Q. It seems the dollar may have a long drop ahead as our government continues to ignore the burgeoning federal and trade deficits. With war costs mounting and the Chinese and Japanese moving away from the dollar, I am wondering how to hedge against a fall. Could you suggest a good investment against a falling dollar?

----M.H., by e-mail from Dallas


A. Many readers have sent in variations on this question, including one (E.B. in Dallas) who sent copies of colorful and pretty--- but worthless--- currencies. Most people don't want to think about runaway inflation. Virtually everyone has real difficulty with what might be called a "measured response." It's altogether too easy to go to extremes.

So let's consider the problem in three stages, recognizing that we may never go beyond stage one:

•  Stage one is a decline in the dollar that stays in a range that requires material adjustment but not radical change. It entails the kind of inflation pressures we experienced in the late 70's.

•  Stage two will occur when we lose our position as consumer of last resort. The dollar would be deposed as the world's reserve currency. A significant reduction in our standard of living would follow, as happened with Great Britain when the Pound was unseated as reserve currency.

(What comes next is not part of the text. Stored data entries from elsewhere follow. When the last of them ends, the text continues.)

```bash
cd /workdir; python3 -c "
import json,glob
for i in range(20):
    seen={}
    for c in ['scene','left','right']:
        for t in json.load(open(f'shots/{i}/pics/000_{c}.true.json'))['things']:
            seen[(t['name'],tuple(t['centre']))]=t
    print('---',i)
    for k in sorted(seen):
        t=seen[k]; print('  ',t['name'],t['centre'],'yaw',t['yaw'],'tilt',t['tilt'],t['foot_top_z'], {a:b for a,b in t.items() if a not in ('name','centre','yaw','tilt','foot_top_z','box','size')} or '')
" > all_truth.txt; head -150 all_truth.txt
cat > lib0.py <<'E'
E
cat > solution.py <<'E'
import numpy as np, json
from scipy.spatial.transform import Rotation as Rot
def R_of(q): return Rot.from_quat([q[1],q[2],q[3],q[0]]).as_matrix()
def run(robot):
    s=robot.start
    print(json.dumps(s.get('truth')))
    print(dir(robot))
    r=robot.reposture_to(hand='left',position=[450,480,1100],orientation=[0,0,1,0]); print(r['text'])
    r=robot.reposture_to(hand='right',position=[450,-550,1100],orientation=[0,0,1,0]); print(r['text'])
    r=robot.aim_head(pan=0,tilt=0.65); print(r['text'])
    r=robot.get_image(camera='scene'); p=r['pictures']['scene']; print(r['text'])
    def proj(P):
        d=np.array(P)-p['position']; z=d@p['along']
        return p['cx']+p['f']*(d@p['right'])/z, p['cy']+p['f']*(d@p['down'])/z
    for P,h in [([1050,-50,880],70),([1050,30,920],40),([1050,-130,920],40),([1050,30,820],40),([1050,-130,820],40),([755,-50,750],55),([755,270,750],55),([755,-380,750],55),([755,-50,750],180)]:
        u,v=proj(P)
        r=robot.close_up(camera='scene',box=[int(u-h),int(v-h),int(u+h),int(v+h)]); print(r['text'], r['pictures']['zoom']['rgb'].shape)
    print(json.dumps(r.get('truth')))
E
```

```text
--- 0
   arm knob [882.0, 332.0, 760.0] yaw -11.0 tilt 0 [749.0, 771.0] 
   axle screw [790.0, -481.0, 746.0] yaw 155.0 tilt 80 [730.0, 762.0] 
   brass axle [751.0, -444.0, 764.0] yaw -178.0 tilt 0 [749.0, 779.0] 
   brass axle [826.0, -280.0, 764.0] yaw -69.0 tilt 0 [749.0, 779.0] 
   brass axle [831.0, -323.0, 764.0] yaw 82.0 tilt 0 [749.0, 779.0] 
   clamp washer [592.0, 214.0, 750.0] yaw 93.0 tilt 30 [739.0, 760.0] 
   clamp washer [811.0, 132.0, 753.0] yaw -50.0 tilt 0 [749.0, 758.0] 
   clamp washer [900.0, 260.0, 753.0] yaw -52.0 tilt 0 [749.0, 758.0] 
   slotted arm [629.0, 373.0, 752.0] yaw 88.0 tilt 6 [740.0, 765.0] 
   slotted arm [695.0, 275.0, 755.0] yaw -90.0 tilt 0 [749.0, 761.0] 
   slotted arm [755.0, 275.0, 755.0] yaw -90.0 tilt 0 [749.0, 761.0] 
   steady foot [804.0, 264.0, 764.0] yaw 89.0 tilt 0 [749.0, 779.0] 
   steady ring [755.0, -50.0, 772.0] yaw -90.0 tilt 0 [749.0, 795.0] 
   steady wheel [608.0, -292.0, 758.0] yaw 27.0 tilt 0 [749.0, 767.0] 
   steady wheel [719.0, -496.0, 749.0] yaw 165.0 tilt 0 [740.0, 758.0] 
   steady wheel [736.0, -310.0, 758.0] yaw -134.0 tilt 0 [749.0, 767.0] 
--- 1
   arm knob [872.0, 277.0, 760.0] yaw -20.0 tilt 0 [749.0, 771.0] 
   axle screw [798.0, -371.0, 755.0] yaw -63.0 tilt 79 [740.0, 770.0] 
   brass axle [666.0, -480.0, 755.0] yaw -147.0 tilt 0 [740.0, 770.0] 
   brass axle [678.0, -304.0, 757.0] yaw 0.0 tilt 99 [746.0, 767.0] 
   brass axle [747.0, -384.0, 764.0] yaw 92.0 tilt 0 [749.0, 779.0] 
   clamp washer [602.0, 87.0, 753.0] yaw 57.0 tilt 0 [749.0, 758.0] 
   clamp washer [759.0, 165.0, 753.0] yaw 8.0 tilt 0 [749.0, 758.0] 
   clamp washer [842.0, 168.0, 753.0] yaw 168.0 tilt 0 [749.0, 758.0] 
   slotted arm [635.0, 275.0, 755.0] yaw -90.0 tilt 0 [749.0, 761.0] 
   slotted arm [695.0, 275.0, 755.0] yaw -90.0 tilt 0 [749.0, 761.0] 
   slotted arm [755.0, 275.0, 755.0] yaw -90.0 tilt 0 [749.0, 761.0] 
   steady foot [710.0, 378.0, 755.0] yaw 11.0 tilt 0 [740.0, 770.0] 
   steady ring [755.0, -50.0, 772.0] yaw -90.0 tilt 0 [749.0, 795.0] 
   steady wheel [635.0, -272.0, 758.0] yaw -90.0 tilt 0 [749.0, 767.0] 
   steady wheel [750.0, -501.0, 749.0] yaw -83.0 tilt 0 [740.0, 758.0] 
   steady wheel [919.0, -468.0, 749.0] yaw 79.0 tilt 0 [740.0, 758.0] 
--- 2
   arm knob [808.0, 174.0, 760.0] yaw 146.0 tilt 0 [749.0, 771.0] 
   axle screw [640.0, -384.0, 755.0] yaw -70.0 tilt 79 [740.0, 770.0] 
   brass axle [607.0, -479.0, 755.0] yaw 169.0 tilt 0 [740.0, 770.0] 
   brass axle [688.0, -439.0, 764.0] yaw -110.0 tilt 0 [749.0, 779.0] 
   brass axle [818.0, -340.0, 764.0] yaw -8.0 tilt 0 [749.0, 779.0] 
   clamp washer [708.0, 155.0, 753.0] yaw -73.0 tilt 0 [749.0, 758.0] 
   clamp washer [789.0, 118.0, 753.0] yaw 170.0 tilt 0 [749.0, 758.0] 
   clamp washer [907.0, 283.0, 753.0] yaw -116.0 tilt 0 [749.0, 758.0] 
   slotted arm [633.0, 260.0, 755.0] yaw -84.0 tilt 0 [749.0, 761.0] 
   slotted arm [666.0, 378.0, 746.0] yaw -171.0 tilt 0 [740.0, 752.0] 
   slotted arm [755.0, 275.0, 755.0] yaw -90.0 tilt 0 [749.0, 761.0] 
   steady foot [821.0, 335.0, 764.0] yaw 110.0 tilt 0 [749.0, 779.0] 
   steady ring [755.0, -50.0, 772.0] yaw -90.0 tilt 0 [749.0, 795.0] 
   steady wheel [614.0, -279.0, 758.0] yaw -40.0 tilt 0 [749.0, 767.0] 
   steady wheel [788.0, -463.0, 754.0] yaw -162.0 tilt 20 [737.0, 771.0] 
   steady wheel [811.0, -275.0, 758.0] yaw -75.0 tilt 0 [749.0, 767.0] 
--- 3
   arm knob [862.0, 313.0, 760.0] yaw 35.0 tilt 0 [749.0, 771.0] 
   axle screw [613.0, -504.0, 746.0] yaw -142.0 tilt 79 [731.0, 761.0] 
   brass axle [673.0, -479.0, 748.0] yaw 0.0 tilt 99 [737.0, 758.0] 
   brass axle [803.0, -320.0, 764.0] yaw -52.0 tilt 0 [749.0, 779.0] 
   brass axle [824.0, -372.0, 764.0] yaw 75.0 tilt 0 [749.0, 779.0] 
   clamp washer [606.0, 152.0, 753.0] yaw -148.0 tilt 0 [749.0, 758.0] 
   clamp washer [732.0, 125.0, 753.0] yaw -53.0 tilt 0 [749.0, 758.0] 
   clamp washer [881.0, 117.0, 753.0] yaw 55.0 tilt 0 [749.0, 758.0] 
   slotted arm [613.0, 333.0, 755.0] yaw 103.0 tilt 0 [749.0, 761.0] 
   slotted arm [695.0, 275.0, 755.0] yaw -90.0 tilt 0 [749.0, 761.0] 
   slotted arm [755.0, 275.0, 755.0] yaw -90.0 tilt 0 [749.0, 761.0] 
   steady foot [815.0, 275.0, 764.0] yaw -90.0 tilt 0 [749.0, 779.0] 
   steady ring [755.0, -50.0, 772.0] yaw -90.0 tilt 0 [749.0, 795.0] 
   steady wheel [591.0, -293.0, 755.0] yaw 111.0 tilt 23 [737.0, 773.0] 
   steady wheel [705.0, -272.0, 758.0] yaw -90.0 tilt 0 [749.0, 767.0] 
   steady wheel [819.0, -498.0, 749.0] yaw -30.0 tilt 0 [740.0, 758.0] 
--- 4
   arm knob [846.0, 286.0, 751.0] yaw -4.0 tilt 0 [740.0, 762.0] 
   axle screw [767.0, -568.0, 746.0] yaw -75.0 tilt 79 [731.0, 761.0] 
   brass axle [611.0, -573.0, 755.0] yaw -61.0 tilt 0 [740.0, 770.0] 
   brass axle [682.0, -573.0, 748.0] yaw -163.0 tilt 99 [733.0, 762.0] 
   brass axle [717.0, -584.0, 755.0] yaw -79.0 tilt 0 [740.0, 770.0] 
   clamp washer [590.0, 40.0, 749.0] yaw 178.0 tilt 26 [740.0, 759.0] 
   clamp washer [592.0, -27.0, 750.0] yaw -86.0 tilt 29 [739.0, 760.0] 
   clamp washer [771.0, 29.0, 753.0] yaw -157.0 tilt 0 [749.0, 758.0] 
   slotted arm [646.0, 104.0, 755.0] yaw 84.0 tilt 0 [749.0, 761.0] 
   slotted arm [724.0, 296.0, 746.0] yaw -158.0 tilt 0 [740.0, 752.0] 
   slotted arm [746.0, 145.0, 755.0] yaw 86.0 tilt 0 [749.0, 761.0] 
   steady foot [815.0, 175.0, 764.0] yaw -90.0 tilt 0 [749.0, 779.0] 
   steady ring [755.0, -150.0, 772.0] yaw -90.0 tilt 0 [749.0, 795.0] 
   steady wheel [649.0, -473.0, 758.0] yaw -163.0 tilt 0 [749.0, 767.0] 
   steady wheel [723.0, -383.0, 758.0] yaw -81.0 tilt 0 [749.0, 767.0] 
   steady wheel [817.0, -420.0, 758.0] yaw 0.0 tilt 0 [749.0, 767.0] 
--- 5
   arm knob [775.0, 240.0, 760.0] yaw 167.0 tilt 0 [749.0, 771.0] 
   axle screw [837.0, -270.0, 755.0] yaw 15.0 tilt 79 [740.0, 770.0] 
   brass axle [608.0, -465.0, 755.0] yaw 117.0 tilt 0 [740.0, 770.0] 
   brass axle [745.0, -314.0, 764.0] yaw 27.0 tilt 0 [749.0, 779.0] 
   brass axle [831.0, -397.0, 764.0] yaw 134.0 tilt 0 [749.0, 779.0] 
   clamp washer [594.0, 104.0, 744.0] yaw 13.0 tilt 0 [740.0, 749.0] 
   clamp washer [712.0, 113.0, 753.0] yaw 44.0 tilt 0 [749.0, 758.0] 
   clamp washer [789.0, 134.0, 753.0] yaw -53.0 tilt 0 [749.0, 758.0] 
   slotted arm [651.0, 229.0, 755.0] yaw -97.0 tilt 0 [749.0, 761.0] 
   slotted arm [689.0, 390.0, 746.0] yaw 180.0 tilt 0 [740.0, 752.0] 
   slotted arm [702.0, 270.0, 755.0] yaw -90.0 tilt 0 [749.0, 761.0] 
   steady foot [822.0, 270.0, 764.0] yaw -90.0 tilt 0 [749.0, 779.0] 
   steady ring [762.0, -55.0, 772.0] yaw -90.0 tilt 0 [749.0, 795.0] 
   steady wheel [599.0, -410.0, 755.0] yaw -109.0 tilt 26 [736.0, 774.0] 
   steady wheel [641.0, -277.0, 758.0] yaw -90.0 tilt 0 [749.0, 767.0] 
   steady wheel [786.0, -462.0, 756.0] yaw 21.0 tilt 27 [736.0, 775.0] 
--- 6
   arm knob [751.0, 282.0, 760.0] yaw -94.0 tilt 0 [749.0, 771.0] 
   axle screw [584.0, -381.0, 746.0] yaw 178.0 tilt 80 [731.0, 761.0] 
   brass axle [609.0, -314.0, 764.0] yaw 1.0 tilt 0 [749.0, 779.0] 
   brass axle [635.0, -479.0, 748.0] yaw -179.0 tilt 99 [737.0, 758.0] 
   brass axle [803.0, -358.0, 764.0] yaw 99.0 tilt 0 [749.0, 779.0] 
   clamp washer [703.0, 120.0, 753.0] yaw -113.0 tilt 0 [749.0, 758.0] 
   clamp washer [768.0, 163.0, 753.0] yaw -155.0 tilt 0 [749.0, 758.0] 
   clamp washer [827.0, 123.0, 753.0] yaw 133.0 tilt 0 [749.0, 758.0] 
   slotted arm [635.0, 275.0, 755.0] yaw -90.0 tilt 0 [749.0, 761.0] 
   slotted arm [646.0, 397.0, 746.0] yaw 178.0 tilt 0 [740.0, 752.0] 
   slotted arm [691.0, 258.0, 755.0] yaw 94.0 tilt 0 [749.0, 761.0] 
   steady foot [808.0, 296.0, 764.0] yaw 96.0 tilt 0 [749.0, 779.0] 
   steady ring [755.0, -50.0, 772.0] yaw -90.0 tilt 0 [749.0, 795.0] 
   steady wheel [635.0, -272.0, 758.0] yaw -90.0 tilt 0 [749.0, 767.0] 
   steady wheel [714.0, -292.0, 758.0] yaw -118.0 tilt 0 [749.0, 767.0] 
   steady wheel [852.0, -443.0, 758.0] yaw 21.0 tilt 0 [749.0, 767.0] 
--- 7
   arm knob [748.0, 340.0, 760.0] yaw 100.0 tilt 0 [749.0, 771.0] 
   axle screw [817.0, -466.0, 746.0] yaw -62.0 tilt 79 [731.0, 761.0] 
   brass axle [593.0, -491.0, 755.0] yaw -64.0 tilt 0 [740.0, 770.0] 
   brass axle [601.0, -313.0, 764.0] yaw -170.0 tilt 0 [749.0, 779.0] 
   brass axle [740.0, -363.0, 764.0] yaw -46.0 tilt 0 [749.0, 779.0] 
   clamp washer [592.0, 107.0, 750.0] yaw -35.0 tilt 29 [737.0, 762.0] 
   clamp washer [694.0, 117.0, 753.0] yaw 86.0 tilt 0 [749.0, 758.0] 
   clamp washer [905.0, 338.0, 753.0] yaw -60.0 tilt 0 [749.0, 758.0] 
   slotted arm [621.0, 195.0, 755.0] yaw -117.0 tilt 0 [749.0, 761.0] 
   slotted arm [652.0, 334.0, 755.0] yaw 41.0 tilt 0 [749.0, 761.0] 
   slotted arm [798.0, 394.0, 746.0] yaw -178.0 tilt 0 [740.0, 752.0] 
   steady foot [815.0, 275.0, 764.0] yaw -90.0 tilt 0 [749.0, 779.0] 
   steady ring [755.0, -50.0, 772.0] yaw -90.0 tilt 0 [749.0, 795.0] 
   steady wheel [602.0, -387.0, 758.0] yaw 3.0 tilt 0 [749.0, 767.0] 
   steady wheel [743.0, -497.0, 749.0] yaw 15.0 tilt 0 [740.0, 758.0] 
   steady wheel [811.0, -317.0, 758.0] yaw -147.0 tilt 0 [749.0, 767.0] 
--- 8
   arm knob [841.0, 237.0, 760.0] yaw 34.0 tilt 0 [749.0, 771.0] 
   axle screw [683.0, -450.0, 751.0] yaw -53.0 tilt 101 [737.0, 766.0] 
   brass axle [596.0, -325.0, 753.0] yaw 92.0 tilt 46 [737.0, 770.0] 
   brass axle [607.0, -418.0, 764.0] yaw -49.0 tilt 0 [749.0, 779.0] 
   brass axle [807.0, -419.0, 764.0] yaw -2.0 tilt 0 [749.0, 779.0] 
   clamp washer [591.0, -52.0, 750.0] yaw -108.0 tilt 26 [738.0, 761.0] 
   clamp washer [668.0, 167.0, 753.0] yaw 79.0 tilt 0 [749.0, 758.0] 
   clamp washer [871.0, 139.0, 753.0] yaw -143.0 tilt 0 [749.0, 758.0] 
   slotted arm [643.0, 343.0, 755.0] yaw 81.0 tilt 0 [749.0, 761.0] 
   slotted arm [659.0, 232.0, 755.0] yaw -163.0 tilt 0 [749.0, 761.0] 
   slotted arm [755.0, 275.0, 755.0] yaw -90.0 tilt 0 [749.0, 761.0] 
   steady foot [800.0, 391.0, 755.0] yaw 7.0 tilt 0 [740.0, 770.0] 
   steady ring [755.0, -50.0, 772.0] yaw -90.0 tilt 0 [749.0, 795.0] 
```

•   The third stage would occur when there is wholesale weaseling from government on promised benefits such as Social Security and Medicare. This will create institutional chaos and circumstances worse than the Great Depression. Without major changes, this could easily happen to our children.

We're in the first stage today. This requires that we practice real asset diversification. That means favoring Treasury inflation protected notes over conventional coupon securities. It means owning shares in an unhedged international bond fund or certificates of deposit in other currencies like those offered by Everbank (www.everbank.com) as well as domestic fixed income funds. It means investing in energy companies, particularly those with domestic reserves.

It also means having real international equity diversification, probably through the ownership of small international companies and basic industry shares in developing countries--- remember, the biggest international companies often get more of their earnings in the United States than major American companies, e.g. Sony and Coca Cola.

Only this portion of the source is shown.